NBFC stands for a non-banking financial company. The NBFC Registration is done under the companies act. A non-banking financial company is very much similar to a commercial bank, except for the following differences, have a look at them that are as follows: –
1) A non-banking financial company can’t accept any demand deposits.
2) A non-banking financial company can’t issue cheque that is drawn to itself.
3) The deposits in NBFC are not insured as they are insured in a bank by the deposit insurance and Credit Guarantee Corporation.

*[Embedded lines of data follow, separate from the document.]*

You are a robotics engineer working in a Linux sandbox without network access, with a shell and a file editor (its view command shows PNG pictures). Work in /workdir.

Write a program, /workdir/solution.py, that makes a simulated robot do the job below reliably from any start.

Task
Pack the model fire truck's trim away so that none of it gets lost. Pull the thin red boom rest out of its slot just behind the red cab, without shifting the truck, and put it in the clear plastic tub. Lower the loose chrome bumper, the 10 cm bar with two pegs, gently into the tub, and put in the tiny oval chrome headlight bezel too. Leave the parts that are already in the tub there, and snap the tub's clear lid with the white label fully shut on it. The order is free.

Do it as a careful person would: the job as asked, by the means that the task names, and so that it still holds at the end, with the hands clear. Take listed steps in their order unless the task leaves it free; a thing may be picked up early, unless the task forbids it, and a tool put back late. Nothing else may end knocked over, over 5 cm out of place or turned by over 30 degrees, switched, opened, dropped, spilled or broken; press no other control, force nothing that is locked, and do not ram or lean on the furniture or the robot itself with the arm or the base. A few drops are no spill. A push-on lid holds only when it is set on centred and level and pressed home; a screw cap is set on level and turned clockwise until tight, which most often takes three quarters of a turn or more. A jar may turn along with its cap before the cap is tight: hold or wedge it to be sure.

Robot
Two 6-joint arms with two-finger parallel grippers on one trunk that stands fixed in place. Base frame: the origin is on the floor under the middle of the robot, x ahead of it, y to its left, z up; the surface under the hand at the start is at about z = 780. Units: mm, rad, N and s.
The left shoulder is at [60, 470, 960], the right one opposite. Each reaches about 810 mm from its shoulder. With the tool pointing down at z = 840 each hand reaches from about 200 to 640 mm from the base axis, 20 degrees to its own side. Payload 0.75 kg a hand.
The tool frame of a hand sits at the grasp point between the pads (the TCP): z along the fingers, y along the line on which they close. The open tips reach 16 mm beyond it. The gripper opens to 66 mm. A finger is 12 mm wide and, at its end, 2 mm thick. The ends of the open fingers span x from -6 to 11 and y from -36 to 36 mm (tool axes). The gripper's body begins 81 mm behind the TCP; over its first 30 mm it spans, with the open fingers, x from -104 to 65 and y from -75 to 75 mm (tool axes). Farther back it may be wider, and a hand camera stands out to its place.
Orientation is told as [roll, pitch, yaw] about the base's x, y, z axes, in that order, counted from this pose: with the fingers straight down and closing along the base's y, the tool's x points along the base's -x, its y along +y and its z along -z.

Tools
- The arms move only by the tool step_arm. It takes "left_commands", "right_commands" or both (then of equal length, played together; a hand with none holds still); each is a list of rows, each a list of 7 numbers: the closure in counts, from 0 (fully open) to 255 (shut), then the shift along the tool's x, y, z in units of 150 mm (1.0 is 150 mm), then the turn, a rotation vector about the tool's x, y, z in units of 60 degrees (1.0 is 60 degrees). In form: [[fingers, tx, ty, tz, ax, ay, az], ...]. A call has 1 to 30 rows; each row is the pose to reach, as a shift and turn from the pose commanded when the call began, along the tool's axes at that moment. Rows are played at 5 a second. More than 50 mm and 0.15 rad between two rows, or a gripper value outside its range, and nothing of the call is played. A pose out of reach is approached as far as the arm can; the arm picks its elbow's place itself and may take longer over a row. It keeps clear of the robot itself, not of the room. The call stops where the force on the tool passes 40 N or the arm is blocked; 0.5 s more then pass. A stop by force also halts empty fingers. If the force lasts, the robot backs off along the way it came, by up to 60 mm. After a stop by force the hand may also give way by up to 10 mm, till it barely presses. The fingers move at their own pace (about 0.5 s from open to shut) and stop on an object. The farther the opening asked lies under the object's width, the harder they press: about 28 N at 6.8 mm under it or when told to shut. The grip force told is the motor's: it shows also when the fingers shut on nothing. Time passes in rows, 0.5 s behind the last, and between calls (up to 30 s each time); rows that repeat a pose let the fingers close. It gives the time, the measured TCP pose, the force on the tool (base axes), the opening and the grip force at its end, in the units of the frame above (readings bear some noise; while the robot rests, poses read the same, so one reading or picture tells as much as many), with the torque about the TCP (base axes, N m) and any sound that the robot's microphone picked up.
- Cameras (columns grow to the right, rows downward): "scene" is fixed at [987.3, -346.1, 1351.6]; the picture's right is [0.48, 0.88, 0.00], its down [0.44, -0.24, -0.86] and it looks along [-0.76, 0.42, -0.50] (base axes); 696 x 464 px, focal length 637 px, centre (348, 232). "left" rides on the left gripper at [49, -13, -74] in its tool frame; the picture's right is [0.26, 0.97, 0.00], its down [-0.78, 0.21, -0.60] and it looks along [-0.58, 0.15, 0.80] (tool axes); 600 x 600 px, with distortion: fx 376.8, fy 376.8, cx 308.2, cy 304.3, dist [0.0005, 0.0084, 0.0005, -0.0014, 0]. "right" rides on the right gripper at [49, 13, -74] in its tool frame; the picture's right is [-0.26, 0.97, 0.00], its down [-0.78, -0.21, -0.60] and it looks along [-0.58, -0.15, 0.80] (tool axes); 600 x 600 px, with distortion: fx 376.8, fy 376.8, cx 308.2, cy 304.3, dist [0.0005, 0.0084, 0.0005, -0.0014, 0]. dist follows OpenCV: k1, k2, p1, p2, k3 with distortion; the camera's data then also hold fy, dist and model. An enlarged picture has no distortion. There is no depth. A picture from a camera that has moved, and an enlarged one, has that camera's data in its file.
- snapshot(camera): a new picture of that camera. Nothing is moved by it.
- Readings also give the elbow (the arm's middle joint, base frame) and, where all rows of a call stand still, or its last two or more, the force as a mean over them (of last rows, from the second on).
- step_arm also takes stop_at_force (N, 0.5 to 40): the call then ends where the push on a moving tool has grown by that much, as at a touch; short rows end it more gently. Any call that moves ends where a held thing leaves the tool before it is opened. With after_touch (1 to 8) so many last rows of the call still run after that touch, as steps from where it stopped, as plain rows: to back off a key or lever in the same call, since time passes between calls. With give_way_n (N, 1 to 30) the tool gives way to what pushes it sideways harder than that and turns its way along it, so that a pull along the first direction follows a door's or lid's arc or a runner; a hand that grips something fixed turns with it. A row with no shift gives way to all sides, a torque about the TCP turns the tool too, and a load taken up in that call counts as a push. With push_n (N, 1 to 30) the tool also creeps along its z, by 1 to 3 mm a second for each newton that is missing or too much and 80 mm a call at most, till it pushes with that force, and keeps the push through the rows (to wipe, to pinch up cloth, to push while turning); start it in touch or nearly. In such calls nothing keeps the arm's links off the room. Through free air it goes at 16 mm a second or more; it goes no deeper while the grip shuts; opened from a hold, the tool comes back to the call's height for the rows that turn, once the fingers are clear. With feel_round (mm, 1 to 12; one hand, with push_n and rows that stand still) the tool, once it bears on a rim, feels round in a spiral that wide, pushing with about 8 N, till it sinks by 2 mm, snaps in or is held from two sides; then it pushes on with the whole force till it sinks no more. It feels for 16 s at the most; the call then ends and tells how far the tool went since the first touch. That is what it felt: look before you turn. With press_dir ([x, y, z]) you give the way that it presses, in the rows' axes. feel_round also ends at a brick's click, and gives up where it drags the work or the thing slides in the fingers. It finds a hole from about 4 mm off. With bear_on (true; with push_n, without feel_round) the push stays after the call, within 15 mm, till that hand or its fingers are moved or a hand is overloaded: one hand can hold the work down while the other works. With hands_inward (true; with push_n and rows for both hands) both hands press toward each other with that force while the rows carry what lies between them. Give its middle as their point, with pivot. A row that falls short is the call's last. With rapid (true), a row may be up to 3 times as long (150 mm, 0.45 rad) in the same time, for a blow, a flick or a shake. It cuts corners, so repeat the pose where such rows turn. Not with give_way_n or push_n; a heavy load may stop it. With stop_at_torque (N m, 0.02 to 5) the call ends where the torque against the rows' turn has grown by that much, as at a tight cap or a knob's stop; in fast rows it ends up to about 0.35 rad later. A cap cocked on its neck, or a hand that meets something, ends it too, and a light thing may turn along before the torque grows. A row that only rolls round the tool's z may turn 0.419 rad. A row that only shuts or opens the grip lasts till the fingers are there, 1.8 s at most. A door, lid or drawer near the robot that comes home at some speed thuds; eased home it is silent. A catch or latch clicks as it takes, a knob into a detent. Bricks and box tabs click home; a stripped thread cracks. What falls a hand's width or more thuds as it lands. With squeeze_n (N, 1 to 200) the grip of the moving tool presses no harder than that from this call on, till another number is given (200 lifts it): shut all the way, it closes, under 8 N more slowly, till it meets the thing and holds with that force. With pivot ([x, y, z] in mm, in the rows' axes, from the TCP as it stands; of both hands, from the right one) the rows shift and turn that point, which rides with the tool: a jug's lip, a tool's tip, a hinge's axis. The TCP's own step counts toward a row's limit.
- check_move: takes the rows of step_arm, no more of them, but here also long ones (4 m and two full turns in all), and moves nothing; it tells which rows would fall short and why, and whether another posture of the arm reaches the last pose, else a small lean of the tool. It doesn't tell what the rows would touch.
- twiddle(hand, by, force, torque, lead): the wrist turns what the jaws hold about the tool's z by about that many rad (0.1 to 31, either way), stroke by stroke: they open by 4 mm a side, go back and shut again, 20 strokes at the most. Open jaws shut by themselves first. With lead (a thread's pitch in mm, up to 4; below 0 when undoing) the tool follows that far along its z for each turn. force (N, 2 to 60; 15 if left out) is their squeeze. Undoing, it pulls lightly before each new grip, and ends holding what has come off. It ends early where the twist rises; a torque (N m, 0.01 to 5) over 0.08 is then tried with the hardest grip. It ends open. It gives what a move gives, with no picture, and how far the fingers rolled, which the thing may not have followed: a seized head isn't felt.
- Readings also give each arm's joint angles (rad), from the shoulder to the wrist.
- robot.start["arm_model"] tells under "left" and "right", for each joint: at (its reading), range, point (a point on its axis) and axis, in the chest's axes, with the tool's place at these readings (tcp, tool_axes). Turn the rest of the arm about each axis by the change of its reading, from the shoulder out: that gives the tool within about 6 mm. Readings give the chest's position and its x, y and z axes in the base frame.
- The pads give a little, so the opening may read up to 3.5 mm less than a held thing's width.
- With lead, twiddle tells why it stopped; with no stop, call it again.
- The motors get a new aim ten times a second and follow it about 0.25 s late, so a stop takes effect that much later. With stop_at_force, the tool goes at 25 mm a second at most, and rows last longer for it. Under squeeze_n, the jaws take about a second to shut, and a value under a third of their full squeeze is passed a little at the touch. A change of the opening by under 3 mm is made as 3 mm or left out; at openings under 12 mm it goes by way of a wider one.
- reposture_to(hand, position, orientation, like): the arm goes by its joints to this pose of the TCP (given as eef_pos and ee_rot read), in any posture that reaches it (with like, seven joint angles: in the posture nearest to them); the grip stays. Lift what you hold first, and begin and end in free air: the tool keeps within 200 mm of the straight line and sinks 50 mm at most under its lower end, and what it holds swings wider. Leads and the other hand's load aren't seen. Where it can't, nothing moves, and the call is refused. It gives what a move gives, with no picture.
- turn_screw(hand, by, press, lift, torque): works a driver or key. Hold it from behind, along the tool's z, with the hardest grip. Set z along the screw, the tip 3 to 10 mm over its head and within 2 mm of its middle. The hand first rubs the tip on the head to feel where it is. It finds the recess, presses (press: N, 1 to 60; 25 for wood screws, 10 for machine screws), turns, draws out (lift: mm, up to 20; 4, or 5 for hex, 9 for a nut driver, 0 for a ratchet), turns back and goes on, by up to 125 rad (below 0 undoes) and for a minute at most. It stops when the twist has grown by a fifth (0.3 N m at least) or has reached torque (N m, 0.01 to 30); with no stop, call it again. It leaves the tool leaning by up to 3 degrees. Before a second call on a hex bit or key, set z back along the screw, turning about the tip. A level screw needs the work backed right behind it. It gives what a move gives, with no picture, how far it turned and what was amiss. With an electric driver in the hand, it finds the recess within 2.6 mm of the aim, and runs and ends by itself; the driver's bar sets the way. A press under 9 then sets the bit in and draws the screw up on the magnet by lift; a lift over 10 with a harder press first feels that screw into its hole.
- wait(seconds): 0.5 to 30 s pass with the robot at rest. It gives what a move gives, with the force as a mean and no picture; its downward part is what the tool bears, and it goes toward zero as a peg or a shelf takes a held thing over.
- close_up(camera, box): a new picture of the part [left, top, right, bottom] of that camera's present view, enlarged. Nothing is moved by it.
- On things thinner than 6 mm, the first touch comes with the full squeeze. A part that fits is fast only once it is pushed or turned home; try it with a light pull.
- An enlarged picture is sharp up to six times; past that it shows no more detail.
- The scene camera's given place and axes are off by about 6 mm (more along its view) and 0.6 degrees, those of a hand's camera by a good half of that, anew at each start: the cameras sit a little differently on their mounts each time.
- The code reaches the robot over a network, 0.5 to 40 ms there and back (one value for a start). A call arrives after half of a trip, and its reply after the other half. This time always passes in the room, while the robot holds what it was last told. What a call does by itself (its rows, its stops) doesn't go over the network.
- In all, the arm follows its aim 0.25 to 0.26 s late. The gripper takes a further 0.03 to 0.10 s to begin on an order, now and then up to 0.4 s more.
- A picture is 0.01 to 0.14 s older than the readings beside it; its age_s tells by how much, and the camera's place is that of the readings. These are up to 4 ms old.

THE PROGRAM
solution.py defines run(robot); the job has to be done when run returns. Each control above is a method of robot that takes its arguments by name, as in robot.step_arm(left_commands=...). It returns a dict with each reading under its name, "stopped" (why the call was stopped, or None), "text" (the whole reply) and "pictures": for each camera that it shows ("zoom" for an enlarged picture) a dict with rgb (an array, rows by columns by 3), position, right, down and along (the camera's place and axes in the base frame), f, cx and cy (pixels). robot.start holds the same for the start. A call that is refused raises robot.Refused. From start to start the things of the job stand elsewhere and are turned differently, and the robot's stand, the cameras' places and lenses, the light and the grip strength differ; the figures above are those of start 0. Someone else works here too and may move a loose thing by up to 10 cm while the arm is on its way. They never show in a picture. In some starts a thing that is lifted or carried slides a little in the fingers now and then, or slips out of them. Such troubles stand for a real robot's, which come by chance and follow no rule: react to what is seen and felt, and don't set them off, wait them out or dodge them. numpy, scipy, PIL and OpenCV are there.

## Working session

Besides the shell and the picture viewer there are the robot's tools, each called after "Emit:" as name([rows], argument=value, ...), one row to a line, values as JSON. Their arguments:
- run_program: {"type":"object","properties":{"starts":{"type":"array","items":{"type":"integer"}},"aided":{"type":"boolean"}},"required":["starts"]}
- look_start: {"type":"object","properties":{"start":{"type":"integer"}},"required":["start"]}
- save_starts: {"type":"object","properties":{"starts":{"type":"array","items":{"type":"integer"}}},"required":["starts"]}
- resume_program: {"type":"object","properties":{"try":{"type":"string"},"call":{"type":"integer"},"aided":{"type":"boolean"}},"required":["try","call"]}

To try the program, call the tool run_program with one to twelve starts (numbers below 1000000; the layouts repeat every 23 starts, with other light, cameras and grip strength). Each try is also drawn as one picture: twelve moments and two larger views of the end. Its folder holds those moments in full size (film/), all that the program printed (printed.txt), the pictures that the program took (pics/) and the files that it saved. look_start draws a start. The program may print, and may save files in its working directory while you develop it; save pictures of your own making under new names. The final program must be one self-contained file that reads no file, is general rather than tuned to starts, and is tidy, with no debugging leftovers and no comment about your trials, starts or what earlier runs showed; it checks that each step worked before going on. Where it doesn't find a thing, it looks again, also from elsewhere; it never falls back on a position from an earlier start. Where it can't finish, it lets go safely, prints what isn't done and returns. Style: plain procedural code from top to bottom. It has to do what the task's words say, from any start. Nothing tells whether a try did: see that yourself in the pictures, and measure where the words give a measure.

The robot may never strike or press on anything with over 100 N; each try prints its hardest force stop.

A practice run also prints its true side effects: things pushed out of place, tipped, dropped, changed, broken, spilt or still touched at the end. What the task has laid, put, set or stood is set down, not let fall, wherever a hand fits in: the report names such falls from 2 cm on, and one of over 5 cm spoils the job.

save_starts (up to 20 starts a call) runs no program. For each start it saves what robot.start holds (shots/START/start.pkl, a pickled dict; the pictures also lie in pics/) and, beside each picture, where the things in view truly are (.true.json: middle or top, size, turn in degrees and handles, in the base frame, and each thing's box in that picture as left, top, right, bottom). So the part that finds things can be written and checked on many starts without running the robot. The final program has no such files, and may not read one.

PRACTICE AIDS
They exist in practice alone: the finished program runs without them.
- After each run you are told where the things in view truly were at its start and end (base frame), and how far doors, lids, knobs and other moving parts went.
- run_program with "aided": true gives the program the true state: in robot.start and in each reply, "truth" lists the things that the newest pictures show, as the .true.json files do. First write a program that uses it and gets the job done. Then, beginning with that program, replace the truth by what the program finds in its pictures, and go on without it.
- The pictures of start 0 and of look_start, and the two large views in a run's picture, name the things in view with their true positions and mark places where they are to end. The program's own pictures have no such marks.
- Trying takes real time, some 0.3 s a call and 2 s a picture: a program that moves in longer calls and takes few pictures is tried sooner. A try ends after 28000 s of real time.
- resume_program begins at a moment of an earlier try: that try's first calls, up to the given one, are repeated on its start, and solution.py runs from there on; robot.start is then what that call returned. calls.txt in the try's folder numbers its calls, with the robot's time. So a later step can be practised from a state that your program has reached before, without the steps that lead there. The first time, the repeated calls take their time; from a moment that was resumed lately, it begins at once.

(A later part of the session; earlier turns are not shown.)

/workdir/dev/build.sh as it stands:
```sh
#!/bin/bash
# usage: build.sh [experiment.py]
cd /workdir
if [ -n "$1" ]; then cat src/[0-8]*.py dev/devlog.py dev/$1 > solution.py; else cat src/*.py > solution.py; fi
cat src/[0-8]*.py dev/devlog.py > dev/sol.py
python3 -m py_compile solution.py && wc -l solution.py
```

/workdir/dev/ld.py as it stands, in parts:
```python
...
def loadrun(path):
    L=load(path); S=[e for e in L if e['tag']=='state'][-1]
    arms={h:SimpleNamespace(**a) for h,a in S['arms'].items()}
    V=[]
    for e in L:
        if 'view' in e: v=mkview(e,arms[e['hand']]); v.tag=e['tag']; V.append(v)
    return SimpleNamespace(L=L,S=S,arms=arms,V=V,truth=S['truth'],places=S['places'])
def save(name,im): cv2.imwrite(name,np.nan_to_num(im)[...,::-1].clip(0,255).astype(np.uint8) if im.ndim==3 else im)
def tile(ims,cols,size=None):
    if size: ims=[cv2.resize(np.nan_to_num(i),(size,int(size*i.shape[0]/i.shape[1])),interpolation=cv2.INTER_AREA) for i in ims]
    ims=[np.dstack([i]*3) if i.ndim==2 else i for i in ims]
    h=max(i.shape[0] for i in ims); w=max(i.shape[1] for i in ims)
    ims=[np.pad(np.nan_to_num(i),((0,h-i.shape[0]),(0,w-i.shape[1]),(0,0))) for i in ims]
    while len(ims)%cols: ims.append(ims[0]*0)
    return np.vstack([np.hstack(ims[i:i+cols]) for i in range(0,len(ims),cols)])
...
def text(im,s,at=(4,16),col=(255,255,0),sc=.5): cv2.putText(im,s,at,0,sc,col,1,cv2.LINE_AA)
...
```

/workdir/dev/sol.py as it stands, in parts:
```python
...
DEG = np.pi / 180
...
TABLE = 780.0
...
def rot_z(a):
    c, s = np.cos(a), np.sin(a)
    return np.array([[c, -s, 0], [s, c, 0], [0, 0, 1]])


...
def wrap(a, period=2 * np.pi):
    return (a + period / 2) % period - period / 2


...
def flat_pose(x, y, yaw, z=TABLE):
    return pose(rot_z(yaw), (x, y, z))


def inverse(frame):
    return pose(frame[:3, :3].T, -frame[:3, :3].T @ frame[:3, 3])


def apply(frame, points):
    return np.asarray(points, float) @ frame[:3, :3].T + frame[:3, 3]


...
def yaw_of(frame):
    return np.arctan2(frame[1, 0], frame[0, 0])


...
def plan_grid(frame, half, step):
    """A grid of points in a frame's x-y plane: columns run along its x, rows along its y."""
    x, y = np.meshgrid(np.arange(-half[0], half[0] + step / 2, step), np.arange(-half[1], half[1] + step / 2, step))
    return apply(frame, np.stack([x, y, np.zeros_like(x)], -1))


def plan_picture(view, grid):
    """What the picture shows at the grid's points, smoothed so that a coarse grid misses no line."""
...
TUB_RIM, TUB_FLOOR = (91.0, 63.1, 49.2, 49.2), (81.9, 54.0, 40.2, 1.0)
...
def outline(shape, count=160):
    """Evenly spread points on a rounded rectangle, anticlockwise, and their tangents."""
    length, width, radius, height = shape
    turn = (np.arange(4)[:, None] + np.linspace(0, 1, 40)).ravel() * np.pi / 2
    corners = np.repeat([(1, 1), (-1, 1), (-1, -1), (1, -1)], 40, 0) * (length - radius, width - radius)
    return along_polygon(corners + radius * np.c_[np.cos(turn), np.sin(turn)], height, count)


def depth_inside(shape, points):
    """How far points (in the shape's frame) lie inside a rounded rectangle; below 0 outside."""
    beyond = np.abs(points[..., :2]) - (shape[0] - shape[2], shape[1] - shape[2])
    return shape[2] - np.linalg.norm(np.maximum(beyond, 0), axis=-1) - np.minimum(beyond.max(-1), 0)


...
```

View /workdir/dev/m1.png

The non-banking financial companies just like commercial banks, but only except for the above-mentioned differences do engage in banking businesses like making of loans and advances or acquisition and trading of the shares and stocks or bonds and debentures/securities. Also leasing and hire purchase and insurance businesses or chit businesses. An NBFC can do all of this except it will not include any particular institution that has a principal business of agriculture activity or any industrial activity. It doesn’t also include purchase or sale of any kind of goods (other than the securities or providing any type of service and sale or purchase or construction of immovable property.
Also, a particular company that has a principal business of getting deposits under any type of scheme or an arrangement in one lump of a sum of an instalment by the way of their contributors or in any other way is also a non-banking financial company.
What are the categories of the non-banking financial company?
There are two types of NBFC Registration. One is deposit taking and other is non-deposit taking. Both are being further classified based on their size.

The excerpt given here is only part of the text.